The DoH has pledged £140m over the next four years for the NHS AI Lab, which, since September 2020, has awarded 80 grants to innovative AI start-ups related to healthcare. A third round was launched this June with Simon Stevens, chief executive of NHS England, stating: “Our message to developers worldwide is clear – the NHS is ready to help you test your innovations and ensure our patients are among the first in the world to benefit from new AI technologies.”

It’s good to talk
AI and NPL are also being deployed by Woebot Health, an Irish start-up developing a digital coach that helps people identify and cope with various mental health challenges, including stress, anxiety and depression. Joe Gallagher, vice president of product at Woebot Health, explains that the platform uses these techniques “so it can safely deliver the right intervention to the right person at the right time”. Its tailoring algorithm personalises the experience according to the user’s mood, the description of the problem at hand, and their progress through the programme to date.

In the quickly “shifting and episodic” world of mental health, Woebot believes digital therapeutics can integrate into the healthcare ecosystem to plug the gaps along the healthcare journey.

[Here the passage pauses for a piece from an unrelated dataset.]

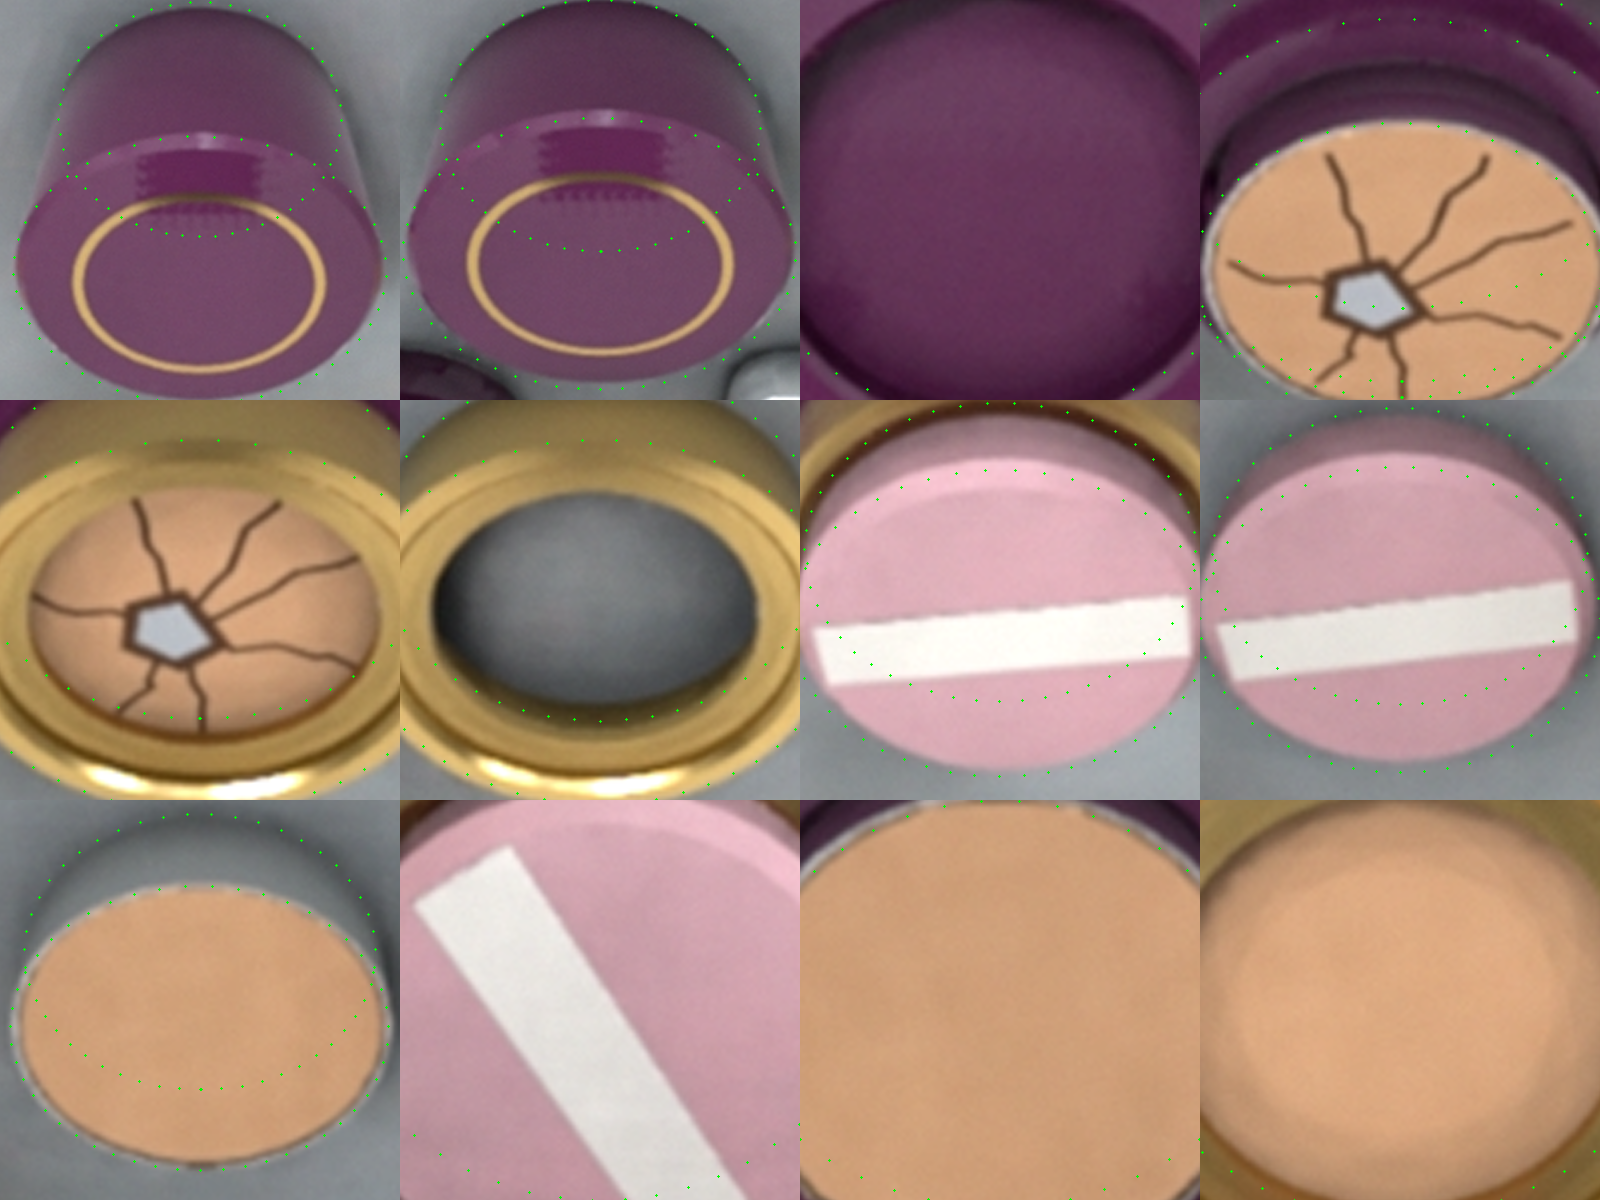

Described as a “relational agent”, the platform works to build a trusted relationship with people, making it more than simply a chatbot.


“Woebot builds trust by building a bond with users,” says Gallagher. “Bond – or therapeutic alliance in clinical terms – reflects the rapport that develops between client and therapist. Bond gives rise to authentic disclosure and really meaningful engagement. The failure of technology to be able to develop a bond with people has been used as the reason why technology is never going to be as efficacious as humans.”

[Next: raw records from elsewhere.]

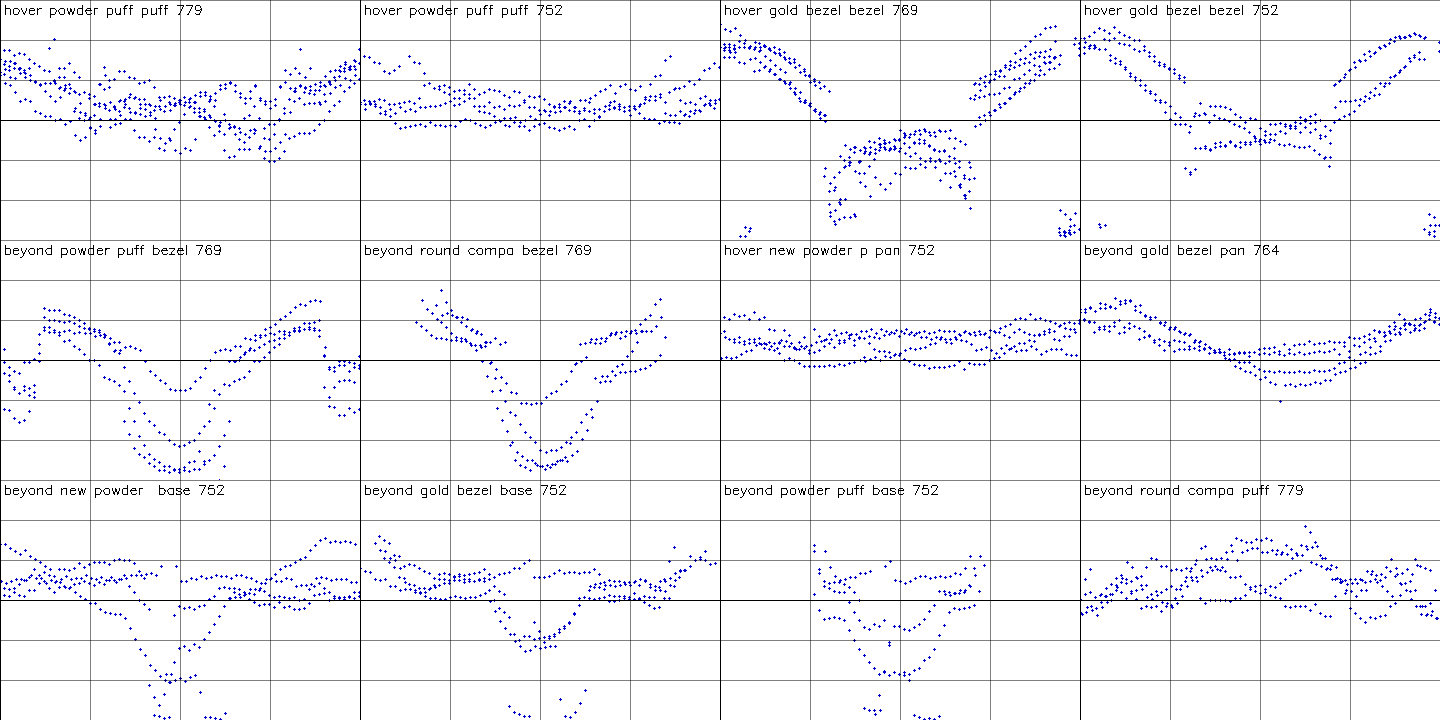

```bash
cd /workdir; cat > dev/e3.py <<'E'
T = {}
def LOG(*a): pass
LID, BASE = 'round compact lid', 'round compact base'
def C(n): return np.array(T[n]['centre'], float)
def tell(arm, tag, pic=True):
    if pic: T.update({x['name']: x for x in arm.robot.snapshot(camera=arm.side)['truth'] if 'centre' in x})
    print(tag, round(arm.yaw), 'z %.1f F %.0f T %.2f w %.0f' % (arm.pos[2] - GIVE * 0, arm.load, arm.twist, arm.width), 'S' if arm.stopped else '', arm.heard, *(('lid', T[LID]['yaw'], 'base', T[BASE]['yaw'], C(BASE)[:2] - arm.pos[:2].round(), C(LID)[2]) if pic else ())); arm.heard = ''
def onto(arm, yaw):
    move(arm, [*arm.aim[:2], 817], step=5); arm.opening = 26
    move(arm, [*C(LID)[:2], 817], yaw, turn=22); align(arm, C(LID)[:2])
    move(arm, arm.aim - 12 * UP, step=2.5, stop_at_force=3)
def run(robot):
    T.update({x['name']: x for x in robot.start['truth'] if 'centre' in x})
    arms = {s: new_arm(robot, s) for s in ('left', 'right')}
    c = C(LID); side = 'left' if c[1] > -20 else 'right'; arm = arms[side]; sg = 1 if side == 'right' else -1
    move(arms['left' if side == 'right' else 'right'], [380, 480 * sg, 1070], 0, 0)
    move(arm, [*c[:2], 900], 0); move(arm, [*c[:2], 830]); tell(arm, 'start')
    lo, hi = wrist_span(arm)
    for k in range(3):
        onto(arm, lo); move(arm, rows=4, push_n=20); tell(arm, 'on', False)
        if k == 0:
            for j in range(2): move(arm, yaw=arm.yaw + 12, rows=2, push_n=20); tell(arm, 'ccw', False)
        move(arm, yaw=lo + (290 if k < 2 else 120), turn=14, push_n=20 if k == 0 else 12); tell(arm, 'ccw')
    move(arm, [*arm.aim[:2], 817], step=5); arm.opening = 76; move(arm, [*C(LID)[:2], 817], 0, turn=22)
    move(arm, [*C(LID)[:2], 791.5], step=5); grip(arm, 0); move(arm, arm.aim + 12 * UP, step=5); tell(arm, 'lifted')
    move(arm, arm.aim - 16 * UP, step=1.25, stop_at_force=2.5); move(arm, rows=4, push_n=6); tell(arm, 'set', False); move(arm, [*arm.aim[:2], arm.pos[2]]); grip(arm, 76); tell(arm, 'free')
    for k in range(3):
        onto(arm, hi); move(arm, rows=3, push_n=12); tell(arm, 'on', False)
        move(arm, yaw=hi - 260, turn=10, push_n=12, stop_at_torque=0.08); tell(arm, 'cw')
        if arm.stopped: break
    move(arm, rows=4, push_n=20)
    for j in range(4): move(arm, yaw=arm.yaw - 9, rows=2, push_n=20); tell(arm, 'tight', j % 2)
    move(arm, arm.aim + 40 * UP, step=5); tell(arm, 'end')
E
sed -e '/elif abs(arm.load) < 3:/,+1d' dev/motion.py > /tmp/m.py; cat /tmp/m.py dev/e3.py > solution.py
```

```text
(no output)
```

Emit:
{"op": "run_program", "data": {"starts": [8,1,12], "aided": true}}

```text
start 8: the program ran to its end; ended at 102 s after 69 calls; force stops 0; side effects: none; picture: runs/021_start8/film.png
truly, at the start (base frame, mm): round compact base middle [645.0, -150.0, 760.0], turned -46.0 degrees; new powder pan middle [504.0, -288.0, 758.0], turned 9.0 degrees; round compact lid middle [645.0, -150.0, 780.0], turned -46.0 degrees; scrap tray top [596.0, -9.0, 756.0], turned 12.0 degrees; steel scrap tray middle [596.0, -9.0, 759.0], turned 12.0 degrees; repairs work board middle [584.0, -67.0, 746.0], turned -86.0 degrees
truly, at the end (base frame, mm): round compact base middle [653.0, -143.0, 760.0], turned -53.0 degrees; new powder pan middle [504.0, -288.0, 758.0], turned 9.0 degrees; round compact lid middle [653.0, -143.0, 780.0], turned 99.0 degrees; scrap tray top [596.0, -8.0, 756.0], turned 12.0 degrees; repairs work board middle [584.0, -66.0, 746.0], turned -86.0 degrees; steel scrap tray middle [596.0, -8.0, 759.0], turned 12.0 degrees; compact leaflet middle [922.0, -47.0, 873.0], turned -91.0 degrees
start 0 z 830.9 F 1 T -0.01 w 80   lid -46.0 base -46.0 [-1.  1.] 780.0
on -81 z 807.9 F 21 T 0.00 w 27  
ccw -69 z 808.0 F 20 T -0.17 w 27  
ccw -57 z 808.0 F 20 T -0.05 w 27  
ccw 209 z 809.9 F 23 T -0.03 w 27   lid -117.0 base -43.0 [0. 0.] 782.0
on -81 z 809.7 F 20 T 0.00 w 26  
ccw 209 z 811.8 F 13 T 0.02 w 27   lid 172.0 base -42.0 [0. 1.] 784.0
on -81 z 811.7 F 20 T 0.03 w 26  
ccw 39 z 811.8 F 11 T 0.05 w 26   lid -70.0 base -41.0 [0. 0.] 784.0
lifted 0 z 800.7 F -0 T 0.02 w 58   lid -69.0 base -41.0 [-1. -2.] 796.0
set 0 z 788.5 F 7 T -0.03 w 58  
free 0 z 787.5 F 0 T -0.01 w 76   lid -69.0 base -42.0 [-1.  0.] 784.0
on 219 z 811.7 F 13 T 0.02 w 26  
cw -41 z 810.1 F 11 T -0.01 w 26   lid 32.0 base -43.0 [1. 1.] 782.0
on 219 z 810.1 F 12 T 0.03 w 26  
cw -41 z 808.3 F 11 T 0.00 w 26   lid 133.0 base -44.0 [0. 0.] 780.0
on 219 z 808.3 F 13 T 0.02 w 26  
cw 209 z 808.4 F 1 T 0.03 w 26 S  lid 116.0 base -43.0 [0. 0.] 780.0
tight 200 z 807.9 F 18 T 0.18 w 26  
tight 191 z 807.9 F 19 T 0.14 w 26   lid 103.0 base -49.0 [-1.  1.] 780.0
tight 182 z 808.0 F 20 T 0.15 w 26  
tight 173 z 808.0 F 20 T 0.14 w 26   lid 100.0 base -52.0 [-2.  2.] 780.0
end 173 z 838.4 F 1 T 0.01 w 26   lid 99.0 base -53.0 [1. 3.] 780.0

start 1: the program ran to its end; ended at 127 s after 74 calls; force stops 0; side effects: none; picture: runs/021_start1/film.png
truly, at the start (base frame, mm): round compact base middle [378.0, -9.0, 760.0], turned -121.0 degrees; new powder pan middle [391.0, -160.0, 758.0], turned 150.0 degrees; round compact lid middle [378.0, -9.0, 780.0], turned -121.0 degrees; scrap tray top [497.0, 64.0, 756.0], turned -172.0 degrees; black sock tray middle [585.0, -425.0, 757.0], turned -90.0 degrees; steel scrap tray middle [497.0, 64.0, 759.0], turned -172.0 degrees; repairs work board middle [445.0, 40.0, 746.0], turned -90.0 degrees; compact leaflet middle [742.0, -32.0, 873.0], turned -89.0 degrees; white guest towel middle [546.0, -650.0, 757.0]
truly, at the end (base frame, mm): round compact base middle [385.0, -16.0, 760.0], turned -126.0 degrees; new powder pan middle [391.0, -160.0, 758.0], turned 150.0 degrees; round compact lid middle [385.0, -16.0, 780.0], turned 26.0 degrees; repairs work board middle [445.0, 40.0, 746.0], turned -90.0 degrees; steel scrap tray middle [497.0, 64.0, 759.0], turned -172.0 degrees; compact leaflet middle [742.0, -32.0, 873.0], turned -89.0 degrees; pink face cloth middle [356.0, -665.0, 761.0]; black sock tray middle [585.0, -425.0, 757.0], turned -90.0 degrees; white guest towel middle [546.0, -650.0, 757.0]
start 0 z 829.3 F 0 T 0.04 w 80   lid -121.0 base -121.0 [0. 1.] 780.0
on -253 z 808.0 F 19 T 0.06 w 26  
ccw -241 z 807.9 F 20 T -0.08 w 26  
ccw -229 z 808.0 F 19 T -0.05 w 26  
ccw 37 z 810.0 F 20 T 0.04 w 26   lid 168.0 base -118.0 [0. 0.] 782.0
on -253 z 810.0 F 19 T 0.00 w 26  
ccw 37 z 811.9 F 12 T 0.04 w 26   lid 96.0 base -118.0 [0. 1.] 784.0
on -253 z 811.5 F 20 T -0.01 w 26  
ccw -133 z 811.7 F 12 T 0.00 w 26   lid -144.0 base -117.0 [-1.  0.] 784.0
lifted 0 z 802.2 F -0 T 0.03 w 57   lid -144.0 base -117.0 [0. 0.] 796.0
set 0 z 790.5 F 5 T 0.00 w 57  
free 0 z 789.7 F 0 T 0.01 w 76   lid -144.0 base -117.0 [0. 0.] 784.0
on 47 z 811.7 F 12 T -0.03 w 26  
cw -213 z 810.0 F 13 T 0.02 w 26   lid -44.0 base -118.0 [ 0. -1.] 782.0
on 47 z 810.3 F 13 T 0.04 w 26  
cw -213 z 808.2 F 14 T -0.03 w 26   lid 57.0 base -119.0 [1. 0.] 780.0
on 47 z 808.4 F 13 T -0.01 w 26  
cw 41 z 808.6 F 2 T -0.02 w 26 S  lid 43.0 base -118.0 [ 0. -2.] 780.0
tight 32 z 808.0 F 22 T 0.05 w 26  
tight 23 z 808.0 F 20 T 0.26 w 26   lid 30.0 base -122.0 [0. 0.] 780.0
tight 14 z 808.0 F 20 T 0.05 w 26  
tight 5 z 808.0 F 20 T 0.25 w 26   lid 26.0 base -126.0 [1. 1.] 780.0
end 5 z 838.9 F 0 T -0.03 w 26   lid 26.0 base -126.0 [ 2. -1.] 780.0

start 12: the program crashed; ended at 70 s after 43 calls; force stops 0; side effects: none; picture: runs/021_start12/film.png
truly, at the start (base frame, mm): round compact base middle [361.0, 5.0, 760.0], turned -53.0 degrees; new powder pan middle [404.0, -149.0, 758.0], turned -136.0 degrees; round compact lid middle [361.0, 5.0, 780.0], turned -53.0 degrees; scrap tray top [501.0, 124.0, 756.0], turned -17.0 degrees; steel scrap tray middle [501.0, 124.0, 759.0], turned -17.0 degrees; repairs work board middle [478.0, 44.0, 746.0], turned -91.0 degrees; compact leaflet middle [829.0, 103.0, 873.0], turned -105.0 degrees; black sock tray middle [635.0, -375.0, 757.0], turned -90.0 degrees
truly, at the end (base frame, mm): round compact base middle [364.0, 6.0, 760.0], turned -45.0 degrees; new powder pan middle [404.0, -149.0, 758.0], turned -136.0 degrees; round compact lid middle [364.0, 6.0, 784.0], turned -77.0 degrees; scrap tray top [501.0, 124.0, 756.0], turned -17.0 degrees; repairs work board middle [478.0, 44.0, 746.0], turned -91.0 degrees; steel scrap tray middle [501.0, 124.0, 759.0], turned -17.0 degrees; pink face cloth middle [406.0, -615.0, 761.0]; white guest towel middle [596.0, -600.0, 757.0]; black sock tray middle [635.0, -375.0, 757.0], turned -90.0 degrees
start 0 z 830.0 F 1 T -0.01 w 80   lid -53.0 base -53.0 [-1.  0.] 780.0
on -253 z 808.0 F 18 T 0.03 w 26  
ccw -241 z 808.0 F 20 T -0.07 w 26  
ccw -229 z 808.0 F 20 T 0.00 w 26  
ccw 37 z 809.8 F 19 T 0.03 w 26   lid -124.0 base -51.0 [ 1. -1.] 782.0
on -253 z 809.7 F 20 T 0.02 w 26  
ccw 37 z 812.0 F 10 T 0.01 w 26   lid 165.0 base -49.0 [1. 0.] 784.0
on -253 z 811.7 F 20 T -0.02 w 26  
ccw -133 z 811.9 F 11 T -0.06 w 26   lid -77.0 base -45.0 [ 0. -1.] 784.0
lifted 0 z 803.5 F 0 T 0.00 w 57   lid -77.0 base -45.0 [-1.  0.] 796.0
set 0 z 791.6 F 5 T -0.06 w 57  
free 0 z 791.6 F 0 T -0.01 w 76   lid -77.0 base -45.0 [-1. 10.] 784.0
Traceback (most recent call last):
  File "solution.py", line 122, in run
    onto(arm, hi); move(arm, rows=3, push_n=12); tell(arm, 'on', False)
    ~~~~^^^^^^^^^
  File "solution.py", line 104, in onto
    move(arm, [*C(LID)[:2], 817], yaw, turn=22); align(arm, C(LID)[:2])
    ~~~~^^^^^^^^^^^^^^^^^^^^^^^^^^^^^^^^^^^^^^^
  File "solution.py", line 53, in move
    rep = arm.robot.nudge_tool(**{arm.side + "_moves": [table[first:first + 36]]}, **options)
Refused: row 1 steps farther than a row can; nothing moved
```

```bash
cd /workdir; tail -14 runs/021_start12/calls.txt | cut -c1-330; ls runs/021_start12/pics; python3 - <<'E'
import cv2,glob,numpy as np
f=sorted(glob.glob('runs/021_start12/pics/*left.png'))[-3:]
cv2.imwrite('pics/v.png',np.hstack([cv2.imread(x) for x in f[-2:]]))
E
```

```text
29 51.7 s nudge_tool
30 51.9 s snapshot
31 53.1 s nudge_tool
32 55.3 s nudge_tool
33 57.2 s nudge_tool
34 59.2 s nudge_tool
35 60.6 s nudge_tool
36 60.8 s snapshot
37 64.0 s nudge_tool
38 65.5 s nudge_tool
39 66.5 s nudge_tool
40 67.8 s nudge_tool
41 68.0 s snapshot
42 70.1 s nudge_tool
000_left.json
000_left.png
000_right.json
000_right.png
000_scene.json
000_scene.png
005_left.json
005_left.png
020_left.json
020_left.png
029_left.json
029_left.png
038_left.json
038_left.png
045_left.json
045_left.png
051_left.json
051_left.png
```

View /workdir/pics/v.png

The company’s latest study, published in JMIR Formative Research and involving 36,070 users, looked to change this point of view. It highlighted that not only can Woebot quickly form a human level bond with people, but that bond also doesn’t appear to erode over time. “That was something that was not considered possible before,” says Gallagher. “The study marks a future in which digital mental health solutions can have a crucial place in a comprehensive ecosystem of care.”